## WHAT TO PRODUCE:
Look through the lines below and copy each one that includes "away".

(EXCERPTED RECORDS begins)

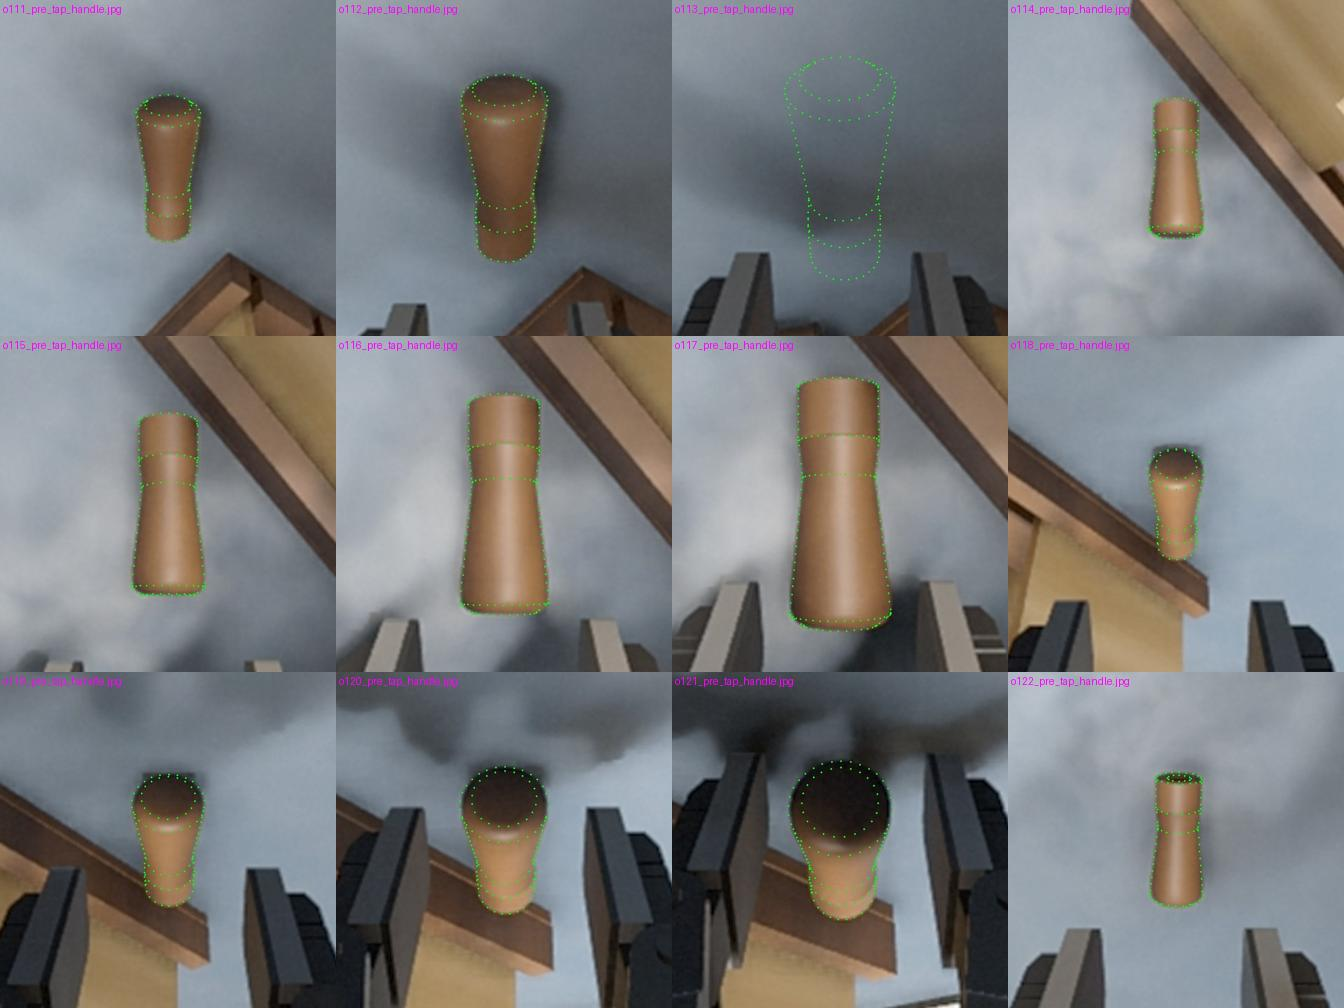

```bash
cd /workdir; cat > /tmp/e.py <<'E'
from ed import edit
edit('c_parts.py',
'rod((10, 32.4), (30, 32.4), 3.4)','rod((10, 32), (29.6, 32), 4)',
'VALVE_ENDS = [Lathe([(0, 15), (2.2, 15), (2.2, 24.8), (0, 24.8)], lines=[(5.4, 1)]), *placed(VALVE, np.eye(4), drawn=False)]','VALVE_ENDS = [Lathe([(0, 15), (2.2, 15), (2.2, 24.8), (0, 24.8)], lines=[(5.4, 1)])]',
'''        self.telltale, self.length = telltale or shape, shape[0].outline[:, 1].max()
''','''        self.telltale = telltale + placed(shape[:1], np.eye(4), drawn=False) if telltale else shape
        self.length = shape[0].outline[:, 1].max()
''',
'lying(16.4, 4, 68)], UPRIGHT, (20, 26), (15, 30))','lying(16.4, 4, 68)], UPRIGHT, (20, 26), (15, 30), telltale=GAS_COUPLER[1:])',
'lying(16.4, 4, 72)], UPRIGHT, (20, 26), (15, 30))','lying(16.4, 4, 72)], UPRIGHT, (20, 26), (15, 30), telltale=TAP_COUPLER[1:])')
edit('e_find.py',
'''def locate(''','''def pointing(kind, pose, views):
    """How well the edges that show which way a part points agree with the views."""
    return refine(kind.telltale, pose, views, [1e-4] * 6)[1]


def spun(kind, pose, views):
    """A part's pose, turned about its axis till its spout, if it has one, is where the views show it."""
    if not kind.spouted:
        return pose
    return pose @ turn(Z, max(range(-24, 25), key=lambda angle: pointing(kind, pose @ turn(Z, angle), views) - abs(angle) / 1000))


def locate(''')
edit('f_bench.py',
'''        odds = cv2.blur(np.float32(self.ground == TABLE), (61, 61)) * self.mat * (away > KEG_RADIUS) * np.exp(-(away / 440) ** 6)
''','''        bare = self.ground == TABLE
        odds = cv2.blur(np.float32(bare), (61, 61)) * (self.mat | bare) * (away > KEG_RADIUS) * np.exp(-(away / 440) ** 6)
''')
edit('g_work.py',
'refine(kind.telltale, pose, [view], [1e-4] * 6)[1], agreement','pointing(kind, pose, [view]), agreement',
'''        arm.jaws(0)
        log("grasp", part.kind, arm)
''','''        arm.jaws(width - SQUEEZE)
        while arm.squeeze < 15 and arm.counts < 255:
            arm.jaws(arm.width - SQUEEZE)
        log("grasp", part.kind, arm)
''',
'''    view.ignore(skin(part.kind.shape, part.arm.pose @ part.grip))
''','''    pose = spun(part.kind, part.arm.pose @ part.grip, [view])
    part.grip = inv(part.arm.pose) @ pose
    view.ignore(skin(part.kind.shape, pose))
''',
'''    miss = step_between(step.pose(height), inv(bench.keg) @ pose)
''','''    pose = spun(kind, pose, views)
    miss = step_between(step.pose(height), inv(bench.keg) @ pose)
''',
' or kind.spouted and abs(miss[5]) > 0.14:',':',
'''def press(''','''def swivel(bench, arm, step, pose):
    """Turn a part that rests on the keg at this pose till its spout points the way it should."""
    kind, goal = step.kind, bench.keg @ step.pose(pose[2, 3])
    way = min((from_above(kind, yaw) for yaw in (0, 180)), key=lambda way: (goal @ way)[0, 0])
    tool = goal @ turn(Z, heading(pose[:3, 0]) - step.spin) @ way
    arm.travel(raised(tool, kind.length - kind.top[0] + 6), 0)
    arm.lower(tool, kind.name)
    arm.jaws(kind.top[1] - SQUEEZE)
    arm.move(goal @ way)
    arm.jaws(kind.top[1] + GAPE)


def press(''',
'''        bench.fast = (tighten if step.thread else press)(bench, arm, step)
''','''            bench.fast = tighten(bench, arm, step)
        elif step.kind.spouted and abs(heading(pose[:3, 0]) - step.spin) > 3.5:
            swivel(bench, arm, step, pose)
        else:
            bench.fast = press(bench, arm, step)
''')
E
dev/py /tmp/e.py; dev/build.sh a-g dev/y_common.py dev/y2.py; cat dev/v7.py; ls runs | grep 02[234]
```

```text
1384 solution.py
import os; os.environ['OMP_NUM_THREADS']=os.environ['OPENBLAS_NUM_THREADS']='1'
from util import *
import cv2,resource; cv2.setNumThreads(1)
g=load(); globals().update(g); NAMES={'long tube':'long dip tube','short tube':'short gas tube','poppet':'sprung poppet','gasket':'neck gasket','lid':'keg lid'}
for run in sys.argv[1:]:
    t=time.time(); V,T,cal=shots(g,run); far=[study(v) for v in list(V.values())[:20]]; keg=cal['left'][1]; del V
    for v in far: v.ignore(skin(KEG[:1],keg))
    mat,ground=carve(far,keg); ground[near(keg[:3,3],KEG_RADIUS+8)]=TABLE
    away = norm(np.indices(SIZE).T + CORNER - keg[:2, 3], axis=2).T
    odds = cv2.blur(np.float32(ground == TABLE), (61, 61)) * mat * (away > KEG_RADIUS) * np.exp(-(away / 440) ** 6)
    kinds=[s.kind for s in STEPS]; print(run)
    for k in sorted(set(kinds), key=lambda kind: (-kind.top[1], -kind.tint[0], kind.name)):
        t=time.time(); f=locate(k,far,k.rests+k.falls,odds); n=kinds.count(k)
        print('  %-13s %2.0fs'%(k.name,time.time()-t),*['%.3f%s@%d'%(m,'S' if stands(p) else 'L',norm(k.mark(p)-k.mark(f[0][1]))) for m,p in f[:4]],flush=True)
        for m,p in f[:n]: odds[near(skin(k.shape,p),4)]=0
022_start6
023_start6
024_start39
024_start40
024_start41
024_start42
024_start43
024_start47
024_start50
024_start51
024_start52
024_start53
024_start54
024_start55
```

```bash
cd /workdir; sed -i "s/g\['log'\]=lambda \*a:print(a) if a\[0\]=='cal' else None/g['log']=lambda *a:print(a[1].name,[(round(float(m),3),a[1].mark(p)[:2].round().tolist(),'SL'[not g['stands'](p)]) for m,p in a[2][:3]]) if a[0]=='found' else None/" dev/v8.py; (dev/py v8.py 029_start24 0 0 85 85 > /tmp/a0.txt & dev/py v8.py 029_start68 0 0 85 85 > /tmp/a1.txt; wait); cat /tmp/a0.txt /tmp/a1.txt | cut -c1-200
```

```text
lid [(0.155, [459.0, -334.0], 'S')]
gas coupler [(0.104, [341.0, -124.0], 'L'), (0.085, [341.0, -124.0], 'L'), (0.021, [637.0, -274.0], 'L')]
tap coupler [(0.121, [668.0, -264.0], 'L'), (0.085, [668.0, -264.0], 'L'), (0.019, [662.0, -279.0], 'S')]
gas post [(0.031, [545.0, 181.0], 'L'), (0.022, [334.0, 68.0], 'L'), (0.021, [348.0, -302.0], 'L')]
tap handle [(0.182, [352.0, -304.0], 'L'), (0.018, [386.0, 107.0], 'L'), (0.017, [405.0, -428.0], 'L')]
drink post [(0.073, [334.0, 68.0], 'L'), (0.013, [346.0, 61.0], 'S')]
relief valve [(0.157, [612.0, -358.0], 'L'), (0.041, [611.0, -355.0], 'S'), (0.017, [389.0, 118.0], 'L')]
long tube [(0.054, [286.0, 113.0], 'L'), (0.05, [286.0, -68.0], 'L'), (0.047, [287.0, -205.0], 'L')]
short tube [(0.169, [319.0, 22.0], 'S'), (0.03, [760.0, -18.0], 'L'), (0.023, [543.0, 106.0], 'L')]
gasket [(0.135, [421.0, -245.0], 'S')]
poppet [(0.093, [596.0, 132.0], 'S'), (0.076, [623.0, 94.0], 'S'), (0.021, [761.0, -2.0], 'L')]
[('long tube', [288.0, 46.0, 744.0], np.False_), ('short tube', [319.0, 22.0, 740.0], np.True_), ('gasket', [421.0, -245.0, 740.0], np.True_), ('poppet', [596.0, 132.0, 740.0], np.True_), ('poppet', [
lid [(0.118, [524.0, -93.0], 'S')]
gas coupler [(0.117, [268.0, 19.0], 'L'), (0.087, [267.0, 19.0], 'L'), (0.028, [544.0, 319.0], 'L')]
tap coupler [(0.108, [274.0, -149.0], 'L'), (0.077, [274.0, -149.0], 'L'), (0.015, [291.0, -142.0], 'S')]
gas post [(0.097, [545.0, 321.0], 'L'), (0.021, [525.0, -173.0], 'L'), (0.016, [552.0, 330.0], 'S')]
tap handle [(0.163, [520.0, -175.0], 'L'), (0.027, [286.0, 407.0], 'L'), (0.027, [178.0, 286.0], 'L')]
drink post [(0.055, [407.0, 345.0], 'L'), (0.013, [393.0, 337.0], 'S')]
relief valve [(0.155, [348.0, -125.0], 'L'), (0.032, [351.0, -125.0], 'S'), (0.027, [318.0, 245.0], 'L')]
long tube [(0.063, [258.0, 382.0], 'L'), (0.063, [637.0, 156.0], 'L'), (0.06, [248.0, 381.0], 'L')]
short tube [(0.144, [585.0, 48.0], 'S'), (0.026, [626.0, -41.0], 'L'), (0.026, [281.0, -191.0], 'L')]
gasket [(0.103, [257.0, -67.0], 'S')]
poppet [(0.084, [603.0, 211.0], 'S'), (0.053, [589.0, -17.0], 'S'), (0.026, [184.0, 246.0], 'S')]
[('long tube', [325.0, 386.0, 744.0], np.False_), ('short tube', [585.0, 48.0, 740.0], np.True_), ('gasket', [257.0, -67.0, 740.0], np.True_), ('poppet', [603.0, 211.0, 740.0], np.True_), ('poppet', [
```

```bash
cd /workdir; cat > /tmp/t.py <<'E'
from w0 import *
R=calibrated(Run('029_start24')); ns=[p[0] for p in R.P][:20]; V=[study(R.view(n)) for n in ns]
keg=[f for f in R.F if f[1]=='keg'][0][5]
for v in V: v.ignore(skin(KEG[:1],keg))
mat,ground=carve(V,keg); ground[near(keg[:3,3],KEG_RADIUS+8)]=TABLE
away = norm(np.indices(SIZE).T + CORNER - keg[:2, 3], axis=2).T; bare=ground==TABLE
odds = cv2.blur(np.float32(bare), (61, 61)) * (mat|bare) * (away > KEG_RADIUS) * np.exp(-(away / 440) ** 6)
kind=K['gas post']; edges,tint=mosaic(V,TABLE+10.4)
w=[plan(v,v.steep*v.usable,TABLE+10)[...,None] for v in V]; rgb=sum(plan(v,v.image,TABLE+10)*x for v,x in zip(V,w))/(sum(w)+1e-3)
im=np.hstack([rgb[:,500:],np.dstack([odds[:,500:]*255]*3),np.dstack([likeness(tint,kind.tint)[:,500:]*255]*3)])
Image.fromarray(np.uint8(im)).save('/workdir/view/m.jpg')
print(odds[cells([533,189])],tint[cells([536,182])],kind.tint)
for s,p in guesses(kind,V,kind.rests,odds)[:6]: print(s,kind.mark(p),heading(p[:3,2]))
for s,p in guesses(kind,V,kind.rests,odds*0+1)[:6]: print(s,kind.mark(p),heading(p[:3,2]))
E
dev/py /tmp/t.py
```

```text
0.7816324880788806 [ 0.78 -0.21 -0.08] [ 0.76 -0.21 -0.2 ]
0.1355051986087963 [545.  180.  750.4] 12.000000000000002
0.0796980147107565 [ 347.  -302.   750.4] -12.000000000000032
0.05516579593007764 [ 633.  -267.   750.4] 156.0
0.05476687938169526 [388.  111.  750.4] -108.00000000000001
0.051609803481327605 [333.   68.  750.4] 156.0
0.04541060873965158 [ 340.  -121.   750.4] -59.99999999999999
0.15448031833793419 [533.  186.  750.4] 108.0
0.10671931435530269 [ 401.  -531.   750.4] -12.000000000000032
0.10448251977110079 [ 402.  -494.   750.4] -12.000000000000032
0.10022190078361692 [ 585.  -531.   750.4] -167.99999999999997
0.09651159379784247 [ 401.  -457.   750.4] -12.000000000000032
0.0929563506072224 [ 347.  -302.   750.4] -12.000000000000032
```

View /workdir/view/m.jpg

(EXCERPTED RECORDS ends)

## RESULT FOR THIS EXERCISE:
'''        odds = cv2.blur(np.float32(self.ground == TABLE), (61, 61)) * self.mat * (away > KEG_RADIUS) * np.exp(-(away / 440) ** 6)
        odds = cv2.blur(np.float32(bare), (61, 61)) * (self.mat | bare) * (away > KEG_RADIUS) * np.exp(-(away / 440) ** 6)
    away = norm(np.indices(SIZE).T + CORNER - keg[:2, 3], axis=2).T
    odds = cv2.blur(np.float32(ground == TABLE), (61, 61)) * mat * (away > KEG_RADIUS) * np.exp(-(away / 440) ** 6)
away = norm(np.indices(SIZE).T + CORNER - keg[:2, 3], axis=2).T; bare=ground==TABLE
odds = cv2.blur(np.float32(bare), (61, 61)) * (mat|bare) * (away > KEG_RADIUS) * np.exp(-(away / 440) ** 6)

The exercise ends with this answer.